Advantages of jMock 2 over jMock 1

  • Uses real method calls, not strings, so you can refactor more easily and autocomplete in the IDE.
  • Customisation by delegation, not by inheritance.
  • Many more plugin-points for customisation.
  • Independent of any testing framework: compatability with the testing framework is a plugin-point.
  • Can mock concrete classes without calling their constructors (if you really want to).
  • Uses Hamcrest matchers, so can use a large and ever-growing library of matchers in expectations.
  • Expectations match in first-in, first-out order, so tests are easier to understand.

Package Structure

jMock 2 is organised into published and internal packages. We guarantee backwards compatability of types in published packages within the same major version of jMock. There are no guarantees about backward compatability for types in internal packages.

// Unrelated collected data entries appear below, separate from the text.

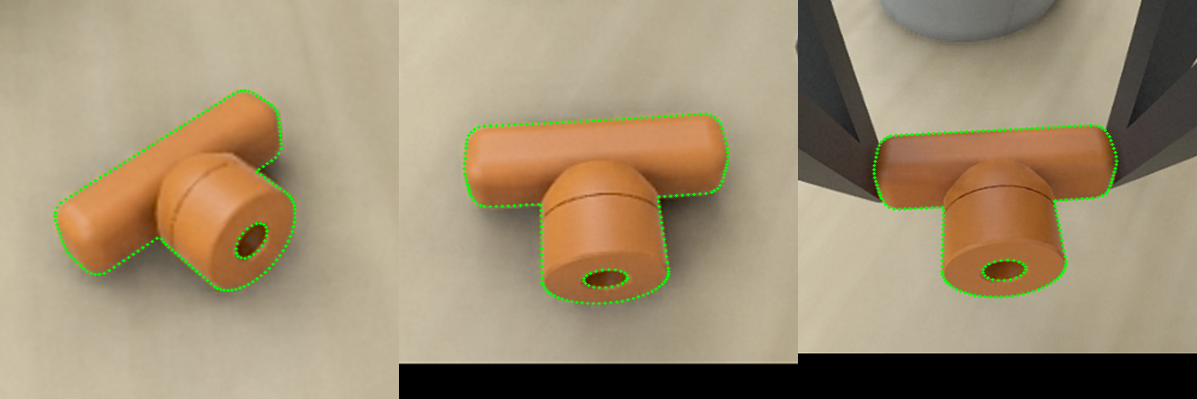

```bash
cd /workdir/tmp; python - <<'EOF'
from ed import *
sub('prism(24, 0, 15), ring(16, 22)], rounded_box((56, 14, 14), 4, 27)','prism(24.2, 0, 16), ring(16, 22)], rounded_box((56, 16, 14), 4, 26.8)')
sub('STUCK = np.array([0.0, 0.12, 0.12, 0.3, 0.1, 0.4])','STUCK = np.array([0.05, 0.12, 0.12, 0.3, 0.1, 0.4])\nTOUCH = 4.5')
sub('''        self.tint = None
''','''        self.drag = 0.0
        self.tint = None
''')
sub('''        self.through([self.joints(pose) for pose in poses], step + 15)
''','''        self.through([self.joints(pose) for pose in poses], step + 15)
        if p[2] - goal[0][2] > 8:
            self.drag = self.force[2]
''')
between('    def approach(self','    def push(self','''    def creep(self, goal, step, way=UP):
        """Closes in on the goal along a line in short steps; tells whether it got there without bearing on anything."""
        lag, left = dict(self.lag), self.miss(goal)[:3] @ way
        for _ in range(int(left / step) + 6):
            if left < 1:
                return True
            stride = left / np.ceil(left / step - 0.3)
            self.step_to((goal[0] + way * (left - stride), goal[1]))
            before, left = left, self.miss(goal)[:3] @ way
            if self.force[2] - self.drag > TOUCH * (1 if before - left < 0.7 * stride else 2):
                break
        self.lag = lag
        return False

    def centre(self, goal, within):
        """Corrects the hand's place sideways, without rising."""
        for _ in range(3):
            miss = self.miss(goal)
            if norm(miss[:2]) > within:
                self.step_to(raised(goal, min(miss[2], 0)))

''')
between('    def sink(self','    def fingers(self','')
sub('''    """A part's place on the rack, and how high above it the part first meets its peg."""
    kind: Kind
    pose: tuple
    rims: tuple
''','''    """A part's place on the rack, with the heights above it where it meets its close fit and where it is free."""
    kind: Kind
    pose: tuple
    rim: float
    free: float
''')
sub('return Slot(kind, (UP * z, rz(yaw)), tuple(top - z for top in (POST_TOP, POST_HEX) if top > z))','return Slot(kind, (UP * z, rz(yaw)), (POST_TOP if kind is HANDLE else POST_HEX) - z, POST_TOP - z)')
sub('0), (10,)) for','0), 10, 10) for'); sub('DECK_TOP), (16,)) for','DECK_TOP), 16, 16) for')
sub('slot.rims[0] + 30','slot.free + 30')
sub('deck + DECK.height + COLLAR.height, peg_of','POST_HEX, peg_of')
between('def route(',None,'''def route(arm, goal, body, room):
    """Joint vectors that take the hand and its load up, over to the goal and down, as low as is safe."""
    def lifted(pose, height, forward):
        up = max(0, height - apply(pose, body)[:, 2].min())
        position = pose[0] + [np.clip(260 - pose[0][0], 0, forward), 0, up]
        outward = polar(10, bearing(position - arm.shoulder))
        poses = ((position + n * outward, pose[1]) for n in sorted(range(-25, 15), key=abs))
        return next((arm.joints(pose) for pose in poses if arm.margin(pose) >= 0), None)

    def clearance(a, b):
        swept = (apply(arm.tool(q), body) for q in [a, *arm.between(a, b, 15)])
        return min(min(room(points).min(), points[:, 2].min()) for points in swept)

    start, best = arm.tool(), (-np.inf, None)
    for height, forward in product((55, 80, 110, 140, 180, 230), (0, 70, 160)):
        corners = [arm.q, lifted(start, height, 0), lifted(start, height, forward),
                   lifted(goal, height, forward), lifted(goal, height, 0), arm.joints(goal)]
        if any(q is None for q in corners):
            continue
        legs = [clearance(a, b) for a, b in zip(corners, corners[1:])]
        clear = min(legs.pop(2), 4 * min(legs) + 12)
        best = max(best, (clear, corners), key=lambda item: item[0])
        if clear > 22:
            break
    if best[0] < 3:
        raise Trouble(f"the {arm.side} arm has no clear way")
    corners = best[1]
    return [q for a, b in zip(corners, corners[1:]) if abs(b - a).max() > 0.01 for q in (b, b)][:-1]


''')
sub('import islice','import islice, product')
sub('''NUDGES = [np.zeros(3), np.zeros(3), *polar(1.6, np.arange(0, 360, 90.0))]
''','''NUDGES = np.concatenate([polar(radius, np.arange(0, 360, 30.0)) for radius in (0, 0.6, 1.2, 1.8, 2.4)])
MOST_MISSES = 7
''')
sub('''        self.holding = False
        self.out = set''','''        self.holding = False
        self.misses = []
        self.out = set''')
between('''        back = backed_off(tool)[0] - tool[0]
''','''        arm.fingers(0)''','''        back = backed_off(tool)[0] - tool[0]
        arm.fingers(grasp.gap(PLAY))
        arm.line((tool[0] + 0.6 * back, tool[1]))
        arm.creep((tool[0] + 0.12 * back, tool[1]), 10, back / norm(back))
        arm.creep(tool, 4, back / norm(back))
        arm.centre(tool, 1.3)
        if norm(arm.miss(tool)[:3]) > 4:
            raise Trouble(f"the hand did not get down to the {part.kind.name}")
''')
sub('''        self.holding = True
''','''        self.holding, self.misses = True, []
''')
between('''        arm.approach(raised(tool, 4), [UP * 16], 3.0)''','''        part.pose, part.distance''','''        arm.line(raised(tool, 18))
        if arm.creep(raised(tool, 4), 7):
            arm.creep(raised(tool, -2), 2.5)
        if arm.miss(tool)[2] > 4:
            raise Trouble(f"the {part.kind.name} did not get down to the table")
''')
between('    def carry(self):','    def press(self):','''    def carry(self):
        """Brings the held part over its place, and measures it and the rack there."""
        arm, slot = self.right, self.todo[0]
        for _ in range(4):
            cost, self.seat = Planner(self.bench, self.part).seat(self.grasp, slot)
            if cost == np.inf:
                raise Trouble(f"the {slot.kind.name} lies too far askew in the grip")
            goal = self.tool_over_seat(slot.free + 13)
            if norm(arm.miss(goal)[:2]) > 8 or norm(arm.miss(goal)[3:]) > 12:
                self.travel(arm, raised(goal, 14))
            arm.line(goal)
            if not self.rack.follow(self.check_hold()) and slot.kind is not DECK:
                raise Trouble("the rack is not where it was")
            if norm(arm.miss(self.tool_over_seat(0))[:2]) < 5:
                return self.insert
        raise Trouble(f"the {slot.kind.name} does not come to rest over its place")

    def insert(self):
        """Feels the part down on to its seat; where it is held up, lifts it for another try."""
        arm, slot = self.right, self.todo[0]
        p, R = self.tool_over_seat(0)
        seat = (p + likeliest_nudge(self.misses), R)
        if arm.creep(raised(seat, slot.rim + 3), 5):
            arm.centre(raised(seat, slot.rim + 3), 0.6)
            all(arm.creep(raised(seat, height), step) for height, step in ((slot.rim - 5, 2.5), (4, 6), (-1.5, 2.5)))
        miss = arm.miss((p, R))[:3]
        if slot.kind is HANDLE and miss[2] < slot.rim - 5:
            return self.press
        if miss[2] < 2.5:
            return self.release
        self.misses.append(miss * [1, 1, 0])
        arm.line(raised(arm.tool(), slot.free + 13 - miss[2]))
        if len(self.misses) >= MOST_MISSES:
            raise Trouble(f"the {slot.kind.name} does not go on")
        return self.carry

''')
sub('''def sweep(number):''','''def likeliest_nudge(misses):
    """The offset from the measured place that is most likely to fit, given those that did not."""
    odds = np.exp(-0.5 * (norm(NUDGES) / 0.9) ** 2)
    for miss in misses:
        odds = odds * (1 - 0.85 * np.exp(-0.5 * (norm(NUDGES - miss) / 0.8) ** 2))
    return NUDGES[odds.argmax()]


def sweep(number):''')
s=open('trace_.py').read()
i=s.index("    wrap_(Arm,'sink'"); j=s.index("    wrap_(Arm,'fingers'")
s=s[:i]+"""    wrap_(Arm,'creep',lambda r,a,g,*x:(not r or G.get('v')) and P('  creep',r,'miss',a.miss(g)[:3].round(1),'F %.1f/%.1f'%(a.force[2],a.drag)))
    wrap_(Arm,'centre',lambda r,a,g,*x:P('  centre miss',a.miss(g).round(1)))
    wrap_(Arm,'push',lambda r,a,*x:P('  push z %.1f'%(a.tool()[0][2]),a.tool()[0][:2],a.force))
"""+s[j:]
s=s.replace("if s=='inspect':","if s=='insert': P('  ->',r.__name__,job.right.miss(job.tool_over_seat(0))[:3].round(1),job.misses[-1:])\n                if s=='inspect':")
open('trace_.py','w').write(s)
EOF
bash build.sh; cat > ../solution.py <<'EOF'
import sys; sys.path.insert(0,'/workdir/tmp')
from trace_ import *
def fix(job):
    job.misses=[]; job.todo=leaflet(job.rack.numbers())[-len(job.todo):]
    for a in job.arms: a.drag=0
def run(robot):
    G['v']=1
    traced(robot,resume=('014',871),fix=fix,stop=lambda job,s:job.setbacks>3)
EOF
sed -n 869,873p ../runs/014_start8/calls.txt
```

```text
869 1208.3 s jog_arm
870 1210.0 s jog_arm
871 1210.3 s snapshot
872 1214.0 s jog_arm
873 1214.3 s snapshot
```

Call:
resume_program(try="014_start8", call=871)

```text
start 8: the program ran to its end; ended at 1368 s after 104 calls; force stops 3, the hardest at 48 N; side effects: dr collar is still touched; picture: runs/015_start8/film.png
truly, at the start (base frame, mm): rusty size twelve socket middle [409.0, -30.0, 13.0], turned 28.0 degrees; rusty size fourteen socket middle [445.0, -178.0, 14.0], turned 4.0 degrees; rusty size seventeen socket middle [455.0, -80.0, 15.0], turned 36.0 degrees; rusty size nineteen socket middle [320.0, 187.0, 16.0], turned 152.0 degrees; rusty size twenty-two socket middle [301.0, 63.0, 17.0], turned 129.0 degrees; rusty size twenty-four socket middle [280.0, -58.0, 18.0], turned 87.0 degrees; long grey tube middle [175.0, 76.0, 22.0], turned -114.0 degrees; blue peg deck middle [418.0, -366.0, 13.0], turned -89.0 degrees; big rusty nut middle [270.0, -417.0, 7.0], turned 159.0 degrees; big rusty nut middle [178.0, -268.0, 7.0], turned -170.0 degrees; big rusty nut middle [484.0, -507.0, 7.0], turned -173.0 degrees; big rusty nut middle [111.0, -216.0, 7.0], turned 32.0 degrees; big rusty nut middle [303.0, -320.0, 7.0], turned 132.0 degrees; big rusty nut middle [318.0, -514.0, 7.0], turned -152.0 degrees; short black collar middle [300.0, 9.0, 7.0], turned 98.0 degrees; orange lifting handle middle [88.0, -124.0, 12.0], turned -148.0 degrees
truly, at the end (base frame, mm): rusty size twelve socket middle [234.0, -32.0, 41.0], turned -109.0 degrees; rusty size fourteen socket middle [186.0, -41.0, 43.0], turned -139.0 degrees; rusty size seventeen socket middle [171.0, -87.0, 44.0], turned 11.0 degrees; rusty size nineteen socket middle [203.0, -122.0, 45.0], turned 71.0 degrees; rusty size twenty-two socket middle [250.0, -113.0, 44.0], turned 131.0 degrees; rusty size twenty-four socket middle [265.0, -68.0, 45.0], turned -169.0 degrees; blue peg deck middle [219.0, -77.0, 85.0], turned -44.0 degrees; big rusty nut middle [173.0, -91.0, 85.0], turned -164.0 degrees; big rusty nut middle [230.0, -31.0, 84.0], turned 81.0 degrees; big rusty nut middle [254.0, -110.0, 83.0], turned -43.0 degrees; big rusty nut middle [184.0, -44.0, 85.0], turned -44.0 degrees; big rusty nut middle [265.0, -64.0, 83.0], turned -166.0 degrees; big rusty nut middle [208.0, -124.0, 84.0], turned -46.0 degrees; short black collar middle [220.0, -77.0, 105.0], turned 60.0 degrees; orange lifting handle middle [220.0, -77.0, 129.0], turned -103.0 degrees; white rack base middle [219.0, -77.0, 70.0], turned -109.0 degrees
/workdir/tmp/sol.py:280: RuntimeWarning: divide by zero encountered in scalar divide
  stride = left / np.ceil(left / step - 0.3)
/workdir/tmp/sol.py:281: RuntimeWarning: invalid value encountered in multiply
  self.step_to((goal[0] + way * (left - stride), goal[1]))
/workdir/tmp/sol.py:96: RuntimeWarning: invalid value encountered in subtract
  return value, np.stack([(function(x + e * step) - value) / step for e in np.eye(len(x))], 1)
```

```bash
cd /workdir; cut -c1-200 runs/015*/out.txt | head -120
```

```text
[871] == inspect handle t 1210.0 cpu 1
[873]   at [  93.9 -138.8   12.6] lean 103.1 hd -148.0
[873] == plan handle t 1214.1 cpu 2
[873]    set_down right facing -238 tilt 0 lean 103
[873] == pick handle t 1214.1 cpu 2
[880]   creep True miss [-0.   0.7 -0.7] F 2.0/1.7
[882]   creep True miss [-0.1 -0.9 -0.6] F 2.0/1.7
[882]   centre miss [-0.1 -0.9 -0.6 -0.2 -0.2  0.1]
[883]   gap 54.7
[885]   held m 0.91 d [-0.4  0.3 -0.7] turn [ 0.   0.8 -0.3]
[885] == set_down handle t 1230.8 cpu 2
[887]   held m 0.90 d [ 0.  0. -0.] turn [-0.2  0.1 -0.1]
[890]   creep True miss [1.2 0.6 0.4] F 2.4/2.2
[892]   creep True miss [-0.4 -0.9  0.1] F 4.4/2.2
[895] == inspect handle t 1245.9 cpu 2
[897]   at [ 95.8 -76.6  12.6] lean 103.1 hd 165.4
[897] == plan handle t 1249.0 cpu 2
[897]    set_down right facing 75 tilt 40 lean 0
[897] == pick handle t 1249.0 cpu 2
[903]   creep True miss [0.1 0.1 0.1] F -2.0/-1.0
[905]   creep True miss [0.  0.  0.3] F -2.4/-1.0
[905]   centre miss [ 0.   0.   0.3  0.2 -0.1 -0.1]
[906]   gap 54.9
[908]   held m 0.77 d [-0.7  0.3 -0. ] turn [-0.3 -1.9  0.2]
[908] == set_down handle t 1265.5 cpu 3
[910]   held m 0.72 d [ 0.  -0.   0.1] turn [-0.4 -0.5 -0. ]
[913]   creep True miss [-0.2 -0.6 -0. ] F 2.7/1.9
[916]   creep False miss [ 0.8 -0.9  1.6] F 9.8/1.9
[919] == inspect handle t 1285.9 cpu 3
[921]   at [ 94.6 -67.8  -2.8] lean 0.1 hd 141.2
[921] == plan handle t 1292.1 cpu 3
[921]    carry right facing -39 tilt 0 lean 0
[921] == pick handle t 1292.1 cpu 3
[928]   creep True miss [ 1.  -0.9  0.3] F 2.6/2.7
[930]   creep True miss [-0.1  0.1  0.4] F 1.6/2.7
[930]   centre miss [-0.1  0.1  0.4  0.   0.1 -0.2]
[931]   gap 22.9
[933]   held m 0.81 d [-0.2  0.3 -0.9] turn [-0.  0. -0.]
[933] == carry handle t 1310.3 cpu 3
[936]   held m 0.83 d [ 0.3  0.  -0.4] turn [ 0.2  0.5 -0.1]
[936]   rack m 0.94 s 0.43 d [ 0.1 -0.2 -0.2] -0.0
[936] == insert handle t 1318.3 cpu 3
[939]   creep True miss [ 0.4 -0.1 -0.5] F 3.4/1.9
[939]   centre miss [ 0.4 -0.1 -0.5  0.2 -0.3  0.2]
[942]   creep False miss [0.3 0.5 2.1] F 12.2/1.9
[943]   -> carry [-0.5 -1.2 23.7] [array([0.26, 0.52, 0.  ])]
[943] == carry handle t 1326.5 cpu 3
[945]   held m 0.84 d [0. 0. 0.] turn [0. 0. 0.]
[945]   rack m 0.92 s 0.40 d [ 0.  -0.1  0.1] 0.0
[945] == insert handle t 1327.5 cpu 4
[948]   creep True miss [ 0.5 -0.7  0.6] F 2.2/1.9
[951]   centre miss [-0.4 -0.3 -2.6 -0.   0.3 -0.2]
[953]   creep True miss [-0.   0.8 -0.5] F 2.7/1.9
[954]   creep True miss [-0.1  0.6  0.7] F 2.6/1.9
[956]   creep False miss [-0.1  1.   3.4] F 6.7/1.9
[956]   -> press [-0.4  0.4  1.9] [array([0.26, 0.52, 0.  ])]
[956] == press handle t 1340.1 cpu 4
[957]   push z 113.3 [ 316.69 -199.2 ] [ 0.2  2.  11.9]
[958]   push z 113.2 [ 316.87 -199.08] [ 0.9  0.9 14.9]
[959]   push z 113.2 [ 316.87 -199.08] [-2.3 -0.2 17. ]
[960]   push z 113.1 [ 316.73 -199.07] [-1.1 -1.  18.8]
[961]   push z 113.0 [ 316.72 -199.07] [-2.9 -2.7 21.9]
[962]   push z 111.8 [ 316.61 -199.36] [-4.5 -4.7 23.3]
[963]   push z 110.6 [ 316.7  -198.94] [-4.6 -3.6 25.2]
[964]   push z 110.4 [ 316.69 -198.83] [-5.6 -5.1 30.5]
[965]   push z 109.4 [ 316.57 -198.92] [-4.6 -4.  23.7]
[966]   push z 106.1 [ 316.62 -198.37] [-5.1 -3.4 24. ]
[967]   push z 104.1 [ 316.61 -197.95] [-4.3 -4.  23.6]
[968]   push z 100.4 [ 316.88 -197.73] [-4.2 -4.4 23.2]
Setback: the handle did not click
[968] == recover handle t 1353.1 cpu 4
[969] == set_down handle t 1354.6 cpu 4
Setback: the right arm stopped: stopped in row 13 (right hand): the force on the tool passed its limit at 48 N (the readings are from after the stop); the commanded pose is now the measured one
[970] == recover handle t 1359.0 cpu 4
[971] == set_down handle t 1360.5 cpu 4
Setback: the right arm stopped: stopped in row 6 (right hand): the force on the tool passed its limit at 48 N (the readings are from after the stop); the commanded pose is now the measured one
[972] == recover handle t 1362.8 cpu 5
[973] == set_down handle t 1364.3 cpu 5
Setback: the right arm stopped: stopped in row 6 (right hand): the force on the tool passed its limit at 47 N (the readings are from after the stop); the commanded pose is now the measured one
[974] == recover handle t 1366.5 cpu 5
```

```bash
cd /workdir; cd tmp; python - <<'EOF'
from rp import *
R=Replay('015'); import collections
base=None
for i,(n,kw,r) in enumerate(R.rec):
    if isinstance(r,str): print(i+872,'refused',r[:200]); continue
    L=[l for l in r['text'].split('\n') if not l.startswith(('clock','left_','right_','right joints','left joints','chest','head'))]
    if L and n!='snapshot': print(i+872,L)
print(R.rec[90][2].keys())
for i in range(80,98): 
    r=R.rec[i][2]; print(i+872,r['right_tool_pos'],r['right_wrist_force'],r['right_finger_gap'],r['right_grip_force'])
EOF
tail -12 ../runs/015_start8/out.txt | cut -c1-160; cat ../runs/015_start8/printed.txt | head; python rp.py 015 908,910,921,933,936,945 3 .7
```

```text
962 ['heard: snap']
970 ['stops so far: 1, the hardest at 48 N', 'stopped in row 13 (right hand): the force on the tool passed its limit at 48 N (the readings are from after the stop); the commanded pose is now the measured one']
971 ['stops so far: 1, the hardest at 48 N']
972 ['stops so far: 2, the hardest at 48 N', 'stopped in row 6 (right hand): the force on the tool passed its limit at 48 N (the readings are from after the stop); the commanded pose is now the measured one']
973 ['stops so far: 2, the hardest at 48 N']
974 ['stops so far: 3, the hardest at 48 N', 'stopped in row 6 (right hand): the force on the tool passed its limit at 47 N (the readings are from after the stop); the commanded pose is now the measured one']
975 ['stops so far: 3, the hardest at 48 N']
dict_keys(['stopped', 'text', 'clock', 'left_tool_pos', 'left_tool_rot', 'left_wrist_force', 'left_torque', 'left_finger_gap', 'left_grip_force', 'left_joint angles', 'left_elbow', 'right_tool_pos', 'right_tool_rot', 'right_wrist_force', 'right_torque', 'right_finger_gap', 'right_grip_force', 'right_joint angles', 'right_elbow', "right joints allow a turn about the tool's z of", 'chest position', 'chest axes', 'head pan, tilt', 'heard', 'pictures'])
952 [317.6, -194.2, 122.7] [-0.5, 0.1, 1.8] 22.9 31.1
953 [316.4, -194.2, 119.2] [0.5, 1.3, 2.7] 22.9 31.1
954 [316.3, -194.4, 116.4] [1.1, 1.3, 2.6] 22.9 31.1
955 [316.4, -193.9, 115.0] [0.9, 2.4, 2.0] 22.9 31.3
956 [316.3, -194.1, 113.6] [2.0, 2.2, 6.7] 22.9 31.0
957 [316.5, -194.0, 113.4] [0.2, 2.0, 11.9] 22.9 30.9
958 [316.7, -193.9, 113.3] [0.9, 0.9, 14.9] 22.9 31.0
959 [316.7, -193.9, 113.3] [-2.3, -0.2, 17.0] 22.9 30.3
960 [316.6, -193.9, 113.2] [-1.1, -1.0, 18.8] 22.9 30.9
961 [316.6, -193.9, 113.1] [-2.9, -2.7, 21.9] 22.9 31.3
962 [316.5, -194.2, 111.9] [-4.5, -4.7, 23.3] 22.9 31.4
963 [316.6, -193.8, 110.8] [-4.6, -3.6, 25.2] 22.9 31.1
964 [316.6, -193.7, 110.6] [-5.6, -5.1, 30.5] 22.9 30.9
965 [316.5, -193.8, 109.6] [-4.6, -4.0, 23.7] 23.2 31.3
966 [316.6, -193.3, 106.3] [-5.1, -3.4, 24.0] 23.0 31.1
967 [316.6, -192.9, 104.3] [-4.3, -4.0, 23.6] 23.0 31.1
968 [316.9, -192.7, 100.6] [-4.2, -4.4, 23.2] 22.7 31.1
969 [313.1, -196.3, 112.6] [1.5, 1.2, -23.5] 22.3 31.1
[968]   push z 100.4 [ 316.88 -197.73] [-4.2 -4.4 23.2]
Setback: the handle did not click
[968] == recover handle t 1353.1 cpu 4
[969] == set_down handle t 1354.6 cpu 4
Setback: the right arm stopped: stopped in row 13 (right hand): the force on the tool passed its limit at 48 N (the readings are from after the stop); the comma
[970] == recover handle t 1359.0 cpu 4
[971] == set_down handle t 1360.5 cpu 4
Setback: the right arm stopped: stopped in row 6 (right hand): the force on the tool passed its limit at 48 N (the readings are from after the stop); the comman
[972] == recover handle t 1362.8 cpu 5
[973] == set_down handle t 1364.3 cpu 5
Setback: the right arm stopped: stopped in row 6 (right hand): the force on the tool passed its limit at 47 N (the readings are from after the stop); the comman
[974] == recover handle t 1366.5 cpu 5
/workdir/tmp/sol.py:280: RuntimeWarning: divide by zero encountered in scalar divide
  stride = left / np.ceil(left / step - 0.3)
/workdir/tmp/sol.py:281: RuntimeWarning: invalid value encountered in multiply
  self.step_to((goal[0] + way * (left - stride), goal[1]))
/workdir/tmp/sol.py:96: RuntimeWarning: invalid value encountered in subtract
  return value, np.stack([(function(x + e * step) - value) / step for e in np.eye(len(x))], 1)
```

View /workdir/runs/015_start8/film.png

Types defined in published packages may themselves define public methods that accept or return types from internal packages or inherit methods from types in internal packages. Such methods have no compatability guarantees and should not be considered as part of the published interface.

Published packages

org.jmock

DSL-style API

org.jmock.api

org.jmock.lib

Convenient classes that implement the APIs in the core, are used by the DSL-style API, and can be used in user-defined APIs

org.jmock.integration

Classes integrating jMock with different testing APIs, such as JUnit 3.x, JUnit 4.x and TestNG.

Packages of example code

org.jmock.lib.nonstd

Lib classes that rely on clever hacks or otherwise cannot be guaranteed to always work in all JVMs. There are no compatability guarantees with these classes. Use at your own risk.

Internal packages

org.jmock.internal

Internal implementation details

org.jmock.test

Tests for jMock itself

Plug-in Points

Matcher

Controls the matching of invocations to expectations

Action

Performs an action in response to an invocation

Imposteriser

Wraps mock objects in an adapter of the correct type

Expectation

Matches an invocation and fakes its behaviour

ExpectationErrorTranslator

Translates expectation errors into error type used by a specific testing framework.

MockObjectNamingScheme

Creates names for mock objects based on the mocked type.

Contributing

If you'd like to contribute, then do the following:

  1. clone this repository (git clone …)
  2. install Maven (brew install mvn on Mac OS, for example)
  3. $ mvn package in order to generate a signed JAR. This will run all the tests. ($ mvn test appears not to suffice.)